Dentro di me cadono rovinando le strutture, le ricchezze, le morali, le paternali, l’Occidente e il Settentrione, le giornate mondiali della gioventù, i diritti che vengono da Dio, la beneficenza e la chiesa delle indulgenze, cade la loro pretesa di dominio, il loro essere scambiate per fini quando in realtà sono solo mezzi. Il fine, profetico, umano, sacro, è sempre e indomita la vita.
Cosa sia il sacro
Nel caldo umido dell’Amazzonia ci si genuflette a spalle scoperte davanti all’altare.
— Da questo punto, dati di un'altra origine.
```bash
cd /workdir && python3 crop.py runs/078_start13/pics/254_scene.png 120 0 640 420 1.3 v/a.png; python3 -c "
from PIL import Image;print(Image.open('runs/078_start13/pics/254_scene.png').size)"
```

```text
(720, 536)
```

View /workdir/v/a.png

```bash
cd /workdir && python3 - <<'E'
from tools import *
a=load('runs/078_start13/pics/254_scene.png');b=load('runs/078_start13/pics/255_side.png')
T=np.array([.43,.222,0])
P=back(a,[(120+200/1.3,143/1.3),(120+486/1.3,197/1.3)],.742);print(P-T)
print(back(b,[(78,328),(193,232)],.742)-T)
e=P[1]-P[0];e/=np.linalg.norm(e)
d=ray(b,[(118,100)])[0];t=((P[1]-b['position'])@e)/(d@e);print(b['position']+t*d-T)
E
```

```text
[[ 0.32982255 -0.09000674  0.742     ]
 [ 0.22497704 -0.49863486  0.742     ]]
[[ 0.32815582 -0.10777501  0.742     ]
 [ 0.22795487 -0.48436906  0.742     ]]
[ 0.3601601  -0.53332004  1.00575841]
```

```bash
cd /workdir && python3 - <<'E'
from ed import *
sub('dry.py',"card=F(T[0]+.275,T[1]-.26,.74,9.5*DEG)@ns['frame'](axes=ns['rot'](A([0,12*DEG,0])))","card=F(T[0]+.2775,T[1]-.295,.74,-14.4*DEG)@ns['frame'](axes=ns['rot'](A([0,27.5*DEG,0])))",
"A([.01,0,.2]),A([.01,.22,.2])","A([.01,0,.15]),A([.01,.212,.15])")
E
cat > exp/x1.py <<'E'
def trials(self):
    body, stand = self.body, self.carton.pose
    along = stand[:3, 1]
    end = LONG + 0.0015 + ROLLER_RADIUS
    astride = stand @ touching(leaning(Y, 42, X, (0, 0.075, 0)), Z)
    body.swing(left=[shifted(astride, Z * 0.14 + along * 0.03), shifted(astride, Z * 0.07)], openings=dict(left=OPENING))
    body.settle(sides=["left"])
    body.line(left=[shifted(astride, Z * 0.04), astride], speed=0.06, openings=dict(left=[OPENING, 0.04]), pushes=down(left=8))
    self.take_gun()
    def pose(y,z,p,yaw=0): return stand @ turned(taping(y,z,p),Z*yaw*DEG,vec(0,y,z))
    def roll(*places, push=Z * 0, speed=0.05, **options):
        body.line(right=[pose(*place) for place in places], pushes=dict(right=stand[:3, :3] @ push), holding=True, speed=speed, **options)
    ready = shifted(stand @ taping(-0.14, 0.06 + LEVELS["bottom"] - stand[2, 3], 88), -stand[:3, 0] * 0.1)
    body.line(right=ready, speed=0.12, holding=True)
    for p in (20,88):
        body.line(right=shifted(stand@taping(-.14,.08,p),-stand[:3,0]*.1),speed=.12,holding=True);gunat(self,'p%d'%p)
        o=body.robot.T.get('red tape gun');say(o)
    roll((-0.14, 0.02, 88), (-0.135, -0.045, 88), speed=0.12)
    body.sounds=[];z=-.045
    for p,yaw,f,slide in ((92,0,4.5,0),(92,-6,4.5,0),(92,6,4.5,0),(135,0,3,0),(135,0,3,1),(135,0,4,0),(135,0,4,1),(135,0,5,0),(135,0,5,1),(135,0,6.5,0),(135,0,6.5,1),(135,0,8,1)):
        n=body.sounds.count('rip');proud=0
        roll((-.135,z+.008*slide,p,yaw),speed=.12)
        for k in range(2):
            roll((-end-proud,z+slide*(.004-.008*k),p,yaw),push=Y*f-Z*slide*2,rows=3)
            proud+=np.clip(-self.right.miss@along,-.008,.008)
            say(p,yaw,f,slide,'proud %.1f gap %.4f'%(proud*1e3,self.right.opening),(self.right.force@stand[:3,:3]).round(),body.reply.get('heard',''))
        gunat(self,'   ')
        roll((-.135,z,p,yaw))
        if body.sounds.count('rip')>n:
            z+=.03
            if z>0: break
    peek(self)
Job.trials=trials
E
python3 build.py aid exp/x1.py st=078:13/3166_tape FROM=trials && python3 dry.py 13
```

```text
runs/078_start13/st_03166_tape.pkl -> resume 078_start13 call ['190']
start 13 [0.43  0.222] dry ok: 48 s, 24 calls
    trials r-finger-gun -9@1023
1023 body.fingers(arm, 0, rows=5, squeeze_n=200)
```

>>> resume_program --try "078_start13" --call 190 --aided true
Prendo messa tra i caboclos e mi sembra improvvisamente chiaro che la messa è un momento della vita e ad essa deve essere congiunta, ad essa riferita: c’è qualcosa di sacro in noi e nella nostra normale esistenza che vale la pena preservare e celebrare, qualcosa di caro e di importante al punto di dedicargli un momento particolare e adatto, un po’ diverso dalla quotidianità, un rito. Ciò che è sacro è la nostra facoltà di essere uomini, la nostra capacità di amare e di sperare, la nostra tensione verso gli altri e verso Dio. Tutto questo non avviene nel modo privato di concepire una divinità o una vita buona per noi: come mi ripete padre Edilberto l’etica della persona umana è universale e sociale, cioè è un impegno condiviso, politico. L’individualità è solo una sponda della responsabilità di ognuno verso l’altro e la sua richiesta di dignità.
Edilberto mi ha donato un anellino di cocco nero. Si sovrappongono varie storie sul suo significato: un ragazzo ci racconta che il cocco trasmette alla pelle un balsamo speciale consentendo a chi lo indossa una vitalità perenne, altri ci dicono che significa essere sposati con la vita e la gioia di vivere. Edilberto mi dice che è un compromisso, cioè il proprio essere legati, coinvolti, ‘compromessi’, appunto, con la causa della giustizia. Mi dice che vuol dire stare dalla parte degli esclusi, prendersi la responsabilità anche per loro. Non lo so. Forse Cristo si trova proprio lì.